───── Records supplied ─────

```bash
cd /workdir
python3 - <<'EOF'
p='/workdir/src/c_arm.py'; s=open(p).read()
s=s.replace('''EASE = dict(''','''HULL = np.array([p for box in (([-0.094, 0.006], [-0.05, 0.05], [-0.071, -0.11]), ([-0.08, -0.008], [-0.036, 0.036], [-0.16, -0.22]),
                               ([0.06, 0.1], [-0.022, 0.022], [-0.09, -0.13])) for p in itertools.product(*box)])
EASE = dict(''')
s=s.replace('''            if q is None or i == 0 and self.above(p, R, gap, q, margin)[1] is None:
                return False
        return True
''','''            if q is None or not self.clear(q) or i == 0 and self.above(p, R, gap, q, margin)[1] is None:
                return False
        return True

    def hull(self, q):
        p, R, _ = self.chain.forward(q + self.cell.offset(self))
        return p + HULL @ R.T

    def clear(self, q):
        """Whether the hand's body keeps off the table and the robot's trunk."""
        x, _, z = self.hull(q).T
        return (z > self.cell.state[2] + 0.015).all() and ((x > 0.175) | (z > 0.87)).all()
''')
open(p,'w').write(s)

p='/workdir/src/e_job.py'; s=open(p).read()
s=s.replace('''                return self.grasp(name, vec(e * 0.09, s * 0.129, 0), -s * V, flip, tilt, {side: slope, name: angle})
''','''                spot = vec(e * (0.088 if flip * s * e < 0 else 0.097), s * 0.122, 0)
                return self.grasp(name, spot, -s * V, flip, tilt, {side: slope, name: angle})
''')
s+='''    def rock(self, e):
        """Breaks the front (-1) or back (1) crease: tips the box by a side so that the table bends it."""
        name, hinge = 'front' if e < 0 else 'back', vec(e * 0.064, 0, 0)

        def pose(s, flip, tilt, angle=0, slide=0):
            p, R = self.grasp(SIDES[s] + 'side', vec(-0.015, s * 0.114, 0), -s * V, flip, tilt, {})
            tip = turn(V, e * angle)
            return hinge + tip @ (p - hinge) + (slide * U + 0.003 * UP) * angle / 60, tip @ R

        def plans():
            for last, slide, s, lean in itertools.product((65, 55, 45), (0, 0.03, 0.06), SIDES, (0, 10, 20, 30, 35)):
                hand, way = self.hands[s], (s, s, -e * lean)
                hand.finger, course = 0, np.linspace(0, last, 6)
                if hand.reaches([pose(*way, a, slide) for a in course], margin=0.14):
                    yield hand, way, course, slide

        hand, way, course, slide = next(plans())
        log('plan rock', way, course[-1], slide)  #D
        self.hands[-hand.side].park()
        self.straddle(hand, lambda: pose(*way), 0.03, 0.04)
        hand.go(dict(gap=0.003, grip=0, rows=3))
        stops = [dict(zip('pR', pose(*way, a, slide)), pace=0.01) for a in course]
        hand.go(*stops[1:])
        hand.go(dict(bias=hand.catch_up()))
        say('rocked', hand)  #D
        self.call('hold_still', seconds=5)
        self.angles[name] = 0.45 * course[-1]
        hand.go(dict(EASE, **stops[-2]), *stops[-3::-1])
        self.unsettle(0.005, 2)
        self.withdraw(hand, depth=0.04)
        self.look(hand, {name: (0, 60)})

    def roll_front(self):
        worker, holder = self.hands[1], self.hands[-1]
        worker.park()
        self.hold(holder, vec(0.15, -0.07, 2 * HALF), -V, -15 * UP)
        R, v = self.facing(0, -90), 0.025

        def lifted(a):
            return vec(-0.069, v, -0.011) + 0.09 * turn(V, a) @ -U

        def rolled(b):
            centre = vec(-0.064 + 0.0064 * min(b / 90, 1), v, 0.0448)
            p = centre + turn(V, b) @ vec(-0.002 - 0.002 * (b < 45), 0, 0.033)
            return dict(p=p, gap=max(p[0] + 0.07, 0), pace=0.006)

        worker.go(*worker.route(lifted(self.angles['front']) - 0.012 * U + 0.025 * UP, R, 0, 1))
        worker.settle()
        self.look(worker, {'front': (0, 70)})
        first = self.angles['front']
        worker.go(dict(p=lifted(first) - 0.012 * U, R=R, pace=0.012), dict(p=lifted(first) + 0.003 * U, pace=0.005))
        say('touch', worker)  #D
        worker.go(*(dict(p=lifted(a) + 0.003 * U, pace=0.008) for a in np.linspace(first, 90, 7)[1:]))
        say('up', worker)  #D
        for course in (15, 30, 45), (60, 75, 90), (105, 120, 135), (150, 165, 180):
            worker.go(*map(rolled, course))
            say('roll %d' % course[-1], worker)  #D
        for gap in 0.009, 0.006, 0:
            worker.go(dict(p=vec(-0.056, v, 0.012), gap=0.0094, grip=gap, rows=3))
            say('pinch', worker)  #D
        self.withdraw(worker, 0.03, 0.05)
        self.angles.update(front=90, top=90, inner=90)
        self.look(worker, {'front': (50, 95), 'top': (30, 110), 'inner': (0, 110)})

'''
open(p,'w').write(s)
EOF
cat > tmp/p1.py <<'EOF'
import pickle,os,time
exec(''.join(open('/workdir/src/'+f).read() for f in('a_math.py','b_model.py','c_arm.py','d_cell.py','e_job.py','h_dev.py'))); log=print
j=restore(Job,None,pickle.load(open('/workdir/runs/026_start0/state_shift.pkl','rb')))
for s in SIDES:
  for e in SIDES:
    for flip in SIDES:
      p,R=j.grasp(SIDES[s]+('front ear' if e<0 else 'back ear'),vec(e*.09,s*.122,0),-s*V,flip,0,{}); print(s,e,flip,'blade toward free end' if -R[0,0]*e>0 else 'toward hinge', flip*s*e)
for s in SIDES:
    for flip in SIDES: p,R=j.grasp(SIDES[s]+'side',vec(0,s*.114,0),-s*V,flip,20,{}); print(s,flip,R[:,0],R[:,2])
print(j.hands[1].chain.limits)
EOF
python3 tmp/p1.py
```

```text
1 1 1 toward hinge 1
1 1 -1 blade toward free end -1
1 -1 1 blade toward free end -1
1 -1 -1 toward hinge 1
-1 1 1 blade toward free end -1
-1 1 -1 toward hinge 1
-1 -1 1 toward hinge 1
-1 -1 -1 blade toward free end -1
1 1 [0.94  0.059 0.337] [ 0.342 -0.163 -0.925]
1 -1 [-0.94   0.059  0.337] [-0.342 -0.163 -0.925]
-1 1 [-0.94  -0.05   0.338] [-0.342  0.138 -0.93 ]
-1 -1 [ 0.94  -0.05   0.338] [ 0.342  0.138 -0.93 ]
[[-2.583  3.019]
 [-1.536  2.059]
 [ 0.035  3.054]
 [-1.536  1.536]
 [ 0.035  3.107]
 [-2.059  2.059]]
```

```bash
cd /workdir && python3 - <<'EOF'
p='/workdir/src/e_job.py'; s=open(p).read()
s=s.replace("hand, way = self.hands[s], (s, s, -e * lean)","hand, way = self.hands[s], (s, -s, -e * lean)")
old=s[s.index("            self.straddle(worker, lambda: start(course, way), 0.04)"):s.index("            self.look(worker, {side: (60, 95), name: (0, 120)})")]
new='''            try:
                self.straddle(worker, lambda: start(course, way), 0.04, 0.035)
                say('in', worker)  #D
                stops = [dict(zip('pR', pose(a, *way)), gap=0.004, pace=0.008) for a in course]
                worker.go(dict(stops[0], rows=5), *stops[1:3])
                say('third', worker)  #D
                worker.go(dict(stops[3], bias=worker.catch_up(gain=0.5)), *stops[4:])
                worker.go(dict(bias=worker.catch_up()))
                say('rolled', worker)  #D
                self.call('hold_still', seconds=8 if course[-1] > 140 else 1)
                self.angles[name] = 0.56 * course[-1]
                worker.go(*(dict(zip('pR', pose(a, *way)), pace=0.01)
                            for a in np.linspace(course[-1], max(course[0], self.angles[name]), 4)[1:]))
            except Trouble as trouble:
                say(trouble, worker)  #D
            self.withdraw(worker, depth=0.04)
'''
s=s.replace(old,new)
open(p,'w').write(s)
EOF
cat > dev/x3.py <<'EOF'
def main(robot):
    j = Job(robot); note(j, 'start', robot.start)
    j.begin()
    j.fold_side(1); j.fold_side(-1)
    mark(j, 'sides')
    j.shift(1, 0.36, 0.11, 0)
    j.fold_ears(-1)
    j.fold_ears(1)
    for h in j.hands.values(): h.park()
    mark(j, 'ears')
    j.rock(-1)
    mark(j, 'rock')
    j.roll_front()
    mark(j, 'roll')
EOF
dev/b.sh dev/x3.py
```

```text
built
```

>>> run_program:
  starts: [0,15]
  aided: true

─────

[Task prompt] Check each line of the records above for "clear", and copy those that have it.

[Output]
''','''            if q is None or not self.clear(q) or i == 0 and self.above(p, R, gap, q, margin)[1] is None:
    def clear(self, q):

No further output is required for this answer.